Майк сунул руку в карман скафандра, туда, где когда-то лежала раздавленная ракушка. Пальцы сомкнулись вокруг пустоты, и пустота была тёплой. Он вспомнил песок в августе, когда они с Тони шли вдоль прибоя, и всё ещё было впереди.
– Что ничего не отменяется, – сказал он. – И этого достаточно.
Терри выдохнула в микрофон – выдох, похожий на смех, каким смеются, когда понимают после долгой разлуки: человек не совсем тот, но всё равно тот же старый добрый знакомый.
Ночью он лежал без сна, ощущая, как петля дышит внутри, – улица без обратного направления, но с обочинами и окнами.
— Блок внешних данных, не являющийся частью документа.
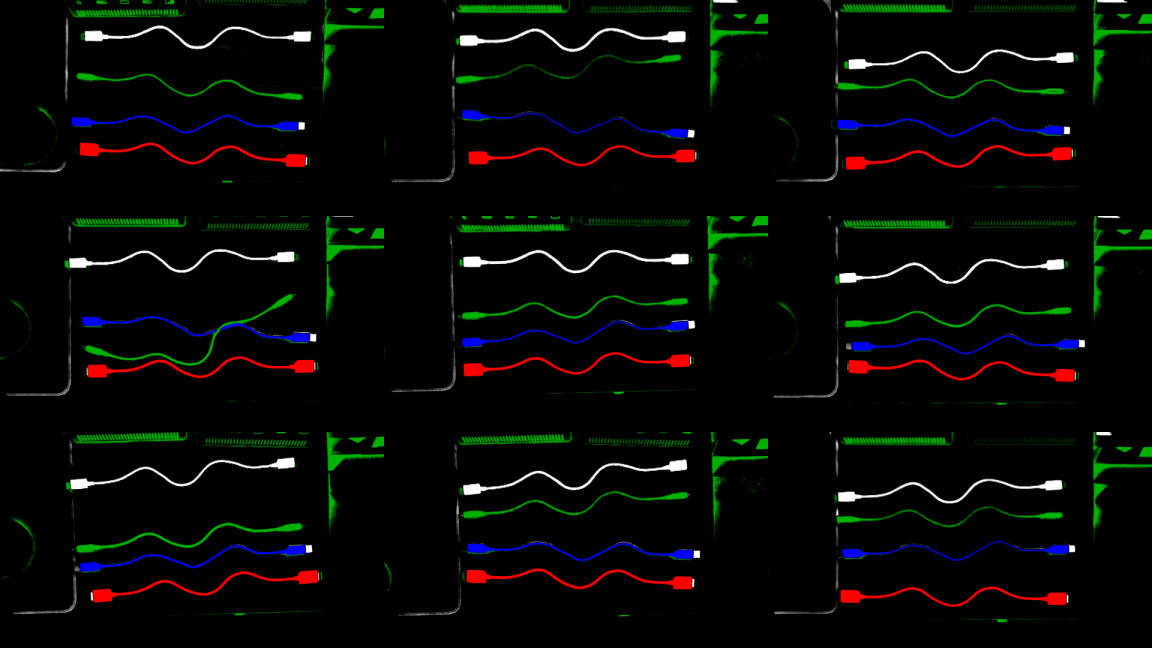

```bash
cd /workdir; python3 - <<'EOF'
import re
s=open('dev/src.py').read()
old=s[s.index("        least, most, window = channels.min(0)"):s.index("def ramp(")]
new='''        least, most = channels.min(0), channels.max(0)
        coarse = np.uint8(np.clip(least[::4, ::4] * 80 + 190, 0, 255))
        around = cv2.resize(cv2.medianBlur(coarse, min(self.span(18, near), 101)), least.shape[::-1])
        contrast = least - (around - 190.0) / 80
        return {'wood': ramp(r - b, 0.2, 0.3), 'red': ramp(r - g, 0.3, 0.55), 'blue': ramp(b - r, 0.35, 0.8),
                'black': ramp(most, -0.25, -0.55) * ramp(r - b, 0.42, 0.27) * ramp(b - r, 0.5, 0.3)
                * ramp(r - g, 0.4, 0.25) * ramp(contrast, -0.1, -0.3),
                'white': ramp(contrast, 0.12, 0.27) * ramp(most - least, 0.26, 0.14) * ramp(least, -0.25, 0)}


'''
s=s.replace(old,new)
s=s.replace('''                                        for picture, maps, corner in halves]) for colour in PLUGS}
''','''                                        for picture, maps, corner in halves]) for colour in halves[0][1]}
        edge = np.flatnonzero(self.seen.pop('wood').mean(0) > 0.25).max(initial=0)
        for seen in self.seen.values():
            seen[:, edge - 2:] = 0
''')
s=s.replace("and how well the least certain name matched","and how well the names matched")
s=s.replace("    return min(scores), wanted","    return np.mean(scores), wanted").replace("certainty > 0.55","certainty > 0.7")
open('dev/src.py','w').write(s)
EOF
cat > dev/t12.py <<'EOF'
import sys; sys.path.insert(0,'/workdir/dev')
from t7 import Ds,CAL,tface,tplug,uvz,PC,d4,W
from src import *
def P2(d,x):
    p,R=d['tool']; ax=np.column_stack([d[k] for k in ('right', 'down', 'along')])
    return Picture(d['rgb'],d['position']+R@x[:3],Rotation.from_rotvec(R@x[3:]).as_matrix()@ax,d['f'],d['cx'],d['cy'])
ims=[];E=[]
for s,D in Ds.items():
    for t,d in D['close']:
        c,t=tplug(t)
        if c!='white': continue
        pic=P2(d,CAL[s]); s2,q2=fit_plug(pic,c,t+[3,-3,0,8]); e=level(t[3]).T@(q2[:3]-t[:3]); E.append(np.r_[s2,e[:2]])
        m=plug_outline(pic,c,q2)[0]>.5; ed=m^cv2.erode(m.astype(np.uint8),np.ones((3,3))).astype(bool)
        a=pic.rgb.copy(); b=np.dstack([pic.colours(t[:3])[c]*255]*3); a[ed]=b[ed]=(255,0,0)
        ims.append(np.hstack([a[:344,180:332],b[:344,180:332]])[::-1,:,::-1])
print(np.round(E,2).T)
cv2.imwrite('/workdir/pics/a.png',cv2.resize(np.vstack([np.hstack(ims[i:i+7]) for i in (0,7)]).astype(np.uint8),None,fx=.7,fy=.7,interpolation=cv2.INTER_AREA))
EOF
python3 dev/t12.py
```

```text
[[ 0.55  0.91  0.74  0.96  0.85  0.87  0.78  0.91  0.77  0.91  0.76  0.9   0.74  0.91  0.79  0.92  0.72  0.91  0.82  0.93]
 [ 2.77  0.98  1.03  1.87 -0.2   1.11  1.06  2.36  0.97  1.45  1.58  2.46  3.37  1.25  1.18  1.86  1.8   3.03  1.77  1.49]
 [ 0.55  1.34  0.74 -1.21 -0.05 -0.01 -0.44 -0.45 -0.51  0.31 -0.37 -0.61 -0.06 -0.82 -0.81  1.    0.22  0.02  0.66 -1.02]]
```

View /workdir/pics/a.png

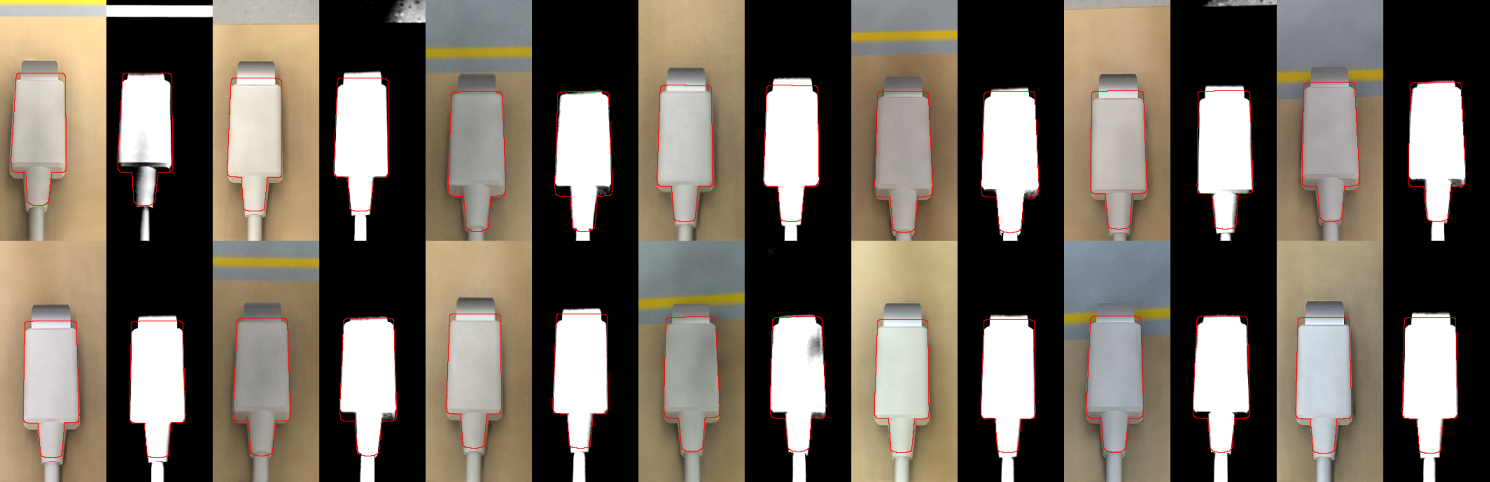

Воспоминание о Тони отозвалось теплом, которое он впервые за тридцать лет не стал гнать. И уснул, потому что усталость наконец стала просто усталостью.
Приснился пляж – не тот, где они нашли ракушку, а другой, с белым песком и водой цвета бутылочного стекла. Тони стоял у кромки прибоя спиной к нему. подошёл Майк и встал рядом. Они ни о чём не говорили – только смотрели, как волны накатывают и отступают в своём древнем ритме. Потом Тони нагнулся, подобрал что-то с песка и, не оборачиваясь, протянул Майку. Майк не успел увидеть, что у него в руке, – он проснулся. Но его ладонь всё ещё была сложена лодочкой, будто держала что-то хрупкое. Он не разжал пальцы до самого подъёма, зная, что предмет, которого нет, останется в руке ровно столько, сколько он будет помнить форму.